The ISIS article further explained that once the group acquired a nuclear weapon, it could transport it to West Africa, ship it over to South America and then smuggle it up to the U.S. border, where militants would blend in with the millions of other illegal immigrants trying to get into the U.S. through the porous southern border.

"Perhaps such a scenario is far-fetched but it's the sum of all fears for western intelligence agencies and it's infinitely more possible today than it was just one year ago," the article states. "And if not a nuke, what about a few thousand tons of ammonium nitrate explosive? That's easy enough to make."

Although Singh thinks it is plausible for ISIS to acquire a nuclear weapon from Pakistan, Anthony Glees, director of University of Buckingham's Centre for Security and Intelligence Studies, said last week that it makes little sense for Pakistan to sell ISIS nuclear weapons.

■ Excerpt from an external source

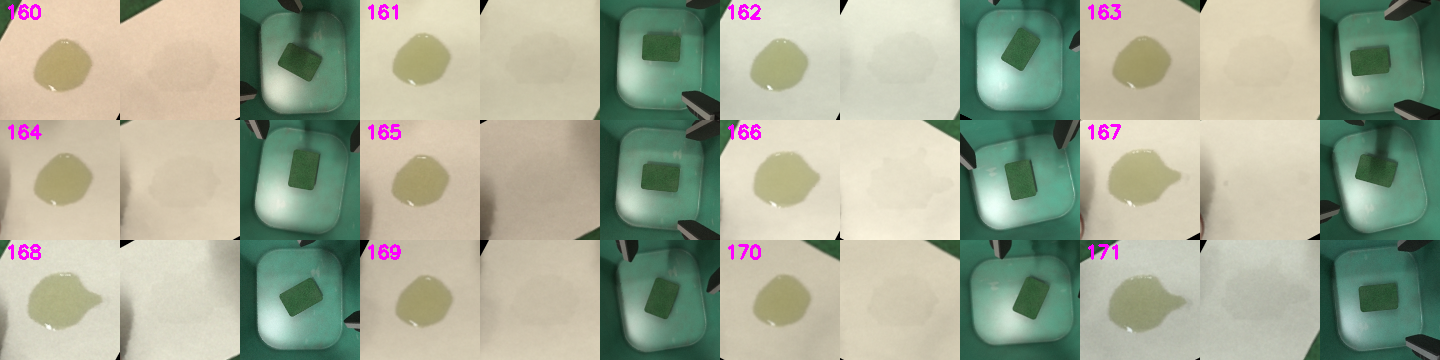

"It would be suicidal for Pakistan to supply them and suicidal for ISIS to seek to acquire them — it would lead to immediate military intervention," Glees said. "However, it is possible that ISIS might try to acquire nukes from somewhere, but if so, all western intelligence agencies would be on the highest alert to prevent this."

Singh's comments could be an attempt to take the international community's eyes off of the security concerns of India's own nuclear program.

According to Bloomberg, India has been the subject of criticism over its nuclear security, as the Washington-based think tank Nuclear Threat Initiative cited concerns last year over the quantity of India's nuclear material and corruption among government officials.